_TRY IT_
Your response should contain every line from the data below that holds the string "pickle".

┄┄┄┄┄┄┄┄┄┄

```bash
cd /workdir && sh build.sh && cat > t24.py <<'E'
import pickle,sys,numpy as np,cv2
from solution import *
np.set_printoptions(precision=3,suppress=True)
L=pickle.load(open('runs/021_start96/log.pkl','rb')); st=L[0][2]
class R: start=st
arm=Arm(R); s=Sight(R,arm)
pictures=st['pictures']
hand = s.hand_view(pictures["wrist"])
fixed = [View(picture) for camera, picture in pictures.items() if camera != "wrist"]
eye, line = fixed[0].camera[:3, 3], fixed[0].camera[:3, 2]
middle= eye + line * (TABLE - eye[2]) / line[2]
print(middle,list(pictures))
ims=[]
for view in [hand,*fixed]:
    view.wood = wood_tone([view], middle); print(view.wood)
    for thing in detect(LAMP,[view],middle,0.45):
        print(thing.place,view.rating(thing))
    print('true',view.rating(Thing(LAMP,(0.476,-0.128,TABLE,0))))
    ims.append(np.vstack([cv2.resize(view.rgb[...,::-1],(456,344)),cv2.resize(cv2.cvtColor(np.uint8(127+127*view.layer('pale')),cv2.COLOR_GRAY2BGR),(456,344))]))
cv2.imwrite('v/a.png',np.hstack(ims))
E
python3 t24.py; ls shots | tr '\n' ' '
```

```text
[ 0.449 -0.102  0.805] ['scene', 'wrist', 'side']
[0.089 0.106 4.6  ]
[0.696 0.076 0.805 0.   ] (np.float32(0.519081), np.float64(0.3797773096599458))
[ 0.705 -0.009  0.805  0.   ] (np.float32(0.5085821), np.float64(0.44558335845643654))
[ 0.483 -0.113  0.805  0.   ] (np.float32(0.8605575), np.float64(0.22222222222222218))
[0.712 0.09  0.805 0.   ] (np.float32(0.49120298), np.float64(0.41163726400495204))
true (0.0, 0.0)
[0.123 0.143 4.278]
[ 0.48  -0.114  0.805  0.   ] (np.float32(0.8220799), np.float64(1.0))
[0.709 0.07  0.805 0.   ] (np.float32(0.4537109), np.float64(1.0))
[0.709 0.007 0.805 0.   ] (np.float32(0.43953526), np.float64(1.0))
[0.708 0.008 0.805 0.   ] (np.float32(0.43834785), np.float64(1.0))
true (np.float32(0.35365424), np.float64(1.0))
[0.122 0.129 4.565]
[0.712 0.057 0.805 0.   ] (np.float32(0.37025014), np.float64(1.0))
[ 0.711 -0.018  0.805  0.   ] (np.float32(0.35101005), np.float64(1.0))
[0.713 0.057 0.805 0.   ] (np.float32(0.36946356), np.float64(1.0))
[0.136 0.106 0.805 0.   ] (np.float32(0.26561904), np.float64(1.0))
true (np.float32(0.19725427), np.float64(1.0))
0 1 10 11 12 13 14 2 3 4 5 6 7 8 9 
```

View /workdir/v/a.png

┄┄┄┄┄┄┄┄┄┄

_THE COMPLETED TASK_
import pickle,sys,numpy as np,cv2
L=pickle.load(open('runs/021_start96/log.pkl','rb')); st=L[0][2]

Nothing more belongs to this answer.